Menjelang perayaan Hari Ulang Tahun (HUT) Kemerdekaan Republik Indonesia ke-80, para perajin Perahu Bidar di Kota Palembang mulai disibukkan dengan proses perawatan dan perbaikan perahu tradisional andalan mereka. Namun di balik semangat menyambut ajang tahunan ini, para perajin menghadapi tantangan serius terkait ketersediaan bahan baku utama yakni kayu berkualitas dengan ukuran panjang.
Salah satu perajin sekaligus pemilik perahu bidar, Encik Muhammad Alauddin Saka Gerhanyang akrab disapa Jaka, mengungkapkan bahwa proses perbaikan bidarnya saat ini telah mencapai 65 persen. Namun, ia mengakui proses tersebut tidak pernah lepas dari kendala klasik yang terus berulang setiap tahun—yakni sulitnya mendapatkan kayu panjang yang sesuai kebutuhan.

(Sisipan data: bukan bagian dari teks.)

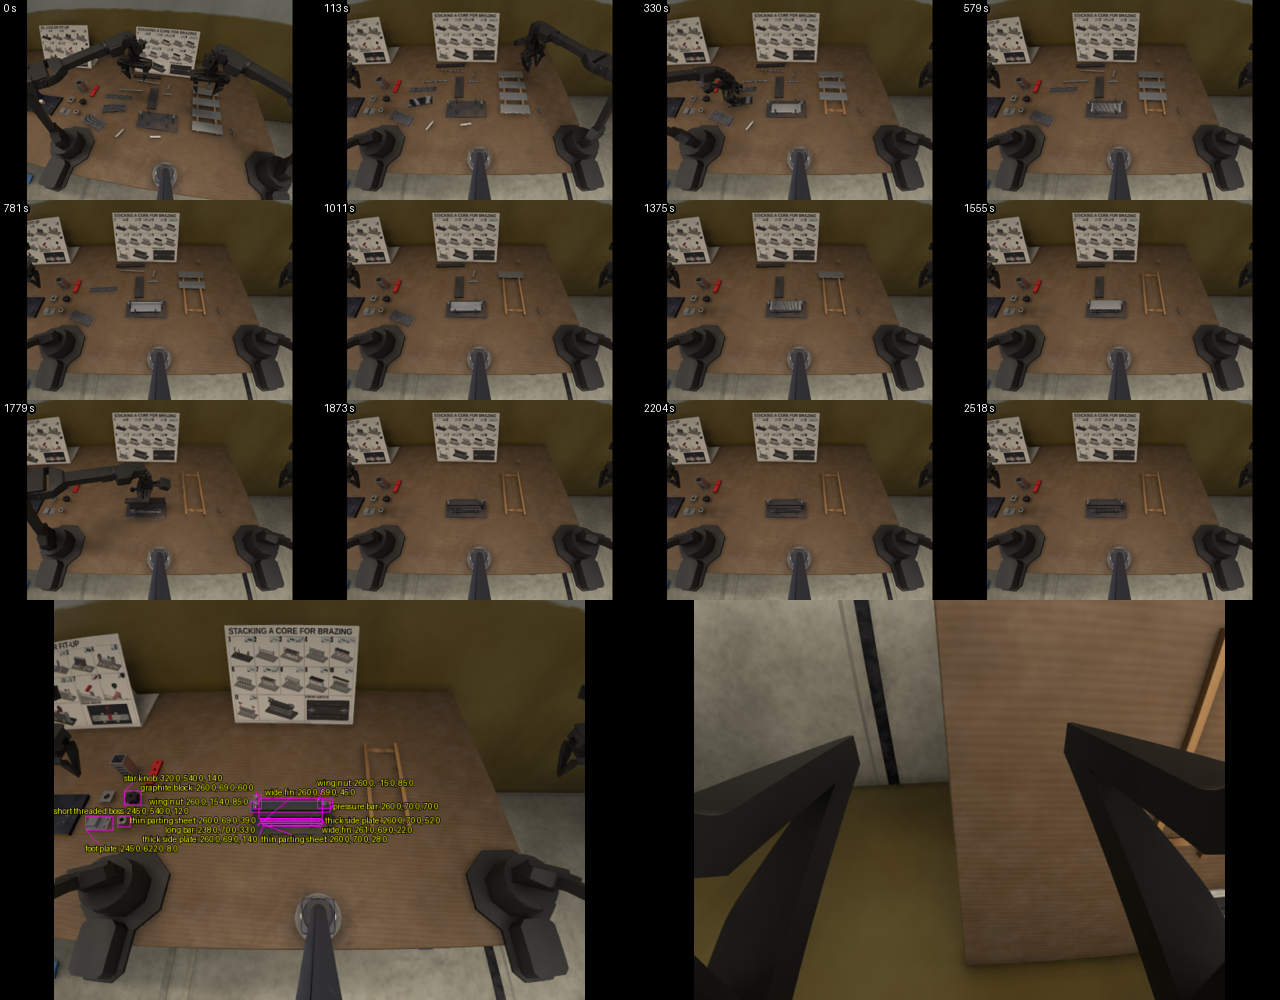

"Kesulitannya untuk di bidar ini pada bahan baku, karena bahan baku perahu bidar ini memerlukan kayu yang panjang. Panjang bisa mencapai 12 meter, bisa 10 meter. Nah, kebanyakan kita di Palembang ini hanya ukuran kayunya cuma 4 meter," jelas Jaka, Senin (4/8/2025).
Perahu bidar bukan perahu biasa. Panjangnya bisa mencapai 31 meter dan membutuhkan material yang tidak hanya kuat, tapi juga ringan agar tetap stabil saat melaju di Sungai Musi. Jenis kayu yang biasa digunakan antara lain kayu merawan, meranti, rengas, dan bungur—semuanya dikenal memiliki karakteristik ringan dan tahan terhadap pelapukan air.
Namun, ketersediaan kayu-kayu tersebut dengan ukuran panjang yang dibutuhkan tidak bisa ditemukan di wilayah Palembang. Para pengrajin seperti Jaka harus mencarinya hingga ke pelosok kabupaten lain seperti Muara Enim dan Lahat.
"Kita dari Palembang datang ke dusun orang, kita lihat, kita nego. Setelah kita dapat kayunya, kita tebang di hutan, lalu bawa pakai mobil ke Palembang," tutur Jaka.
Proses ini tentu memakan waktu, biaya, dan tenaga lebih besar. Dalam satu proyek pembuatan atau perbaikan perahu bidar, biasanya hanya melibatkan empat orang dan bisa memakan waktu hingga dua bulan lamanya. Padahal, lomba bidar yang digelar setiap tahun menjadi ajang prestisius yang ditunggu-tunggu masyarakat Palembang dan sekitar.
Jaka menyebut bahwa selain proses produksi, biaya operasional yang tinggi akibat terbatasnya bahan baku juga berdampak pada keberlangsungan kerajinan perahu bidar. Jika tidak ada dukungan dari pihak terkait untuk membantu suplai bahan baku atau solusi jangka panjang, ia khawatir eksistensi bidar sebagai warisan budaya Palembang akan terancam.
"Kalau bahan susah terus, nanti makin sedikit orang yang mau buat bidar. Sayang sekali kalau sampai hilang. Padahal ini ikon budaya Palembang," ujarnya.
Diketahui, lomba perahu bidar akan digelar pada 15–17 Agustus 2025 mendatang di Sungai Musi sebagai bagian dari rangkaian HUT RI ke-80. Setiap perahu akan diisi oleh 57 orang—terdiri dari 55 pendayung, satu juragan, dan satu tukang timbah air—yang siap memeriahkan atraksi sungai khas Bumi Sriwijaya tersebut.
Sebagai pengrajin sekaligus pelaku ekonomi kreatif lokal, Jaka berharap pemerintah maupun masyarakat bisa turut menjaga keberlangsungan tradisi bidar, termasuk memperhatikan ekosistem produksinya.
"Kami mohon diberi ruang. Jangan ganggu jalur lomba pakai perahu lain. Biarkan kami tampil maksimal, ini warisan kota kita bersama," tegasnya.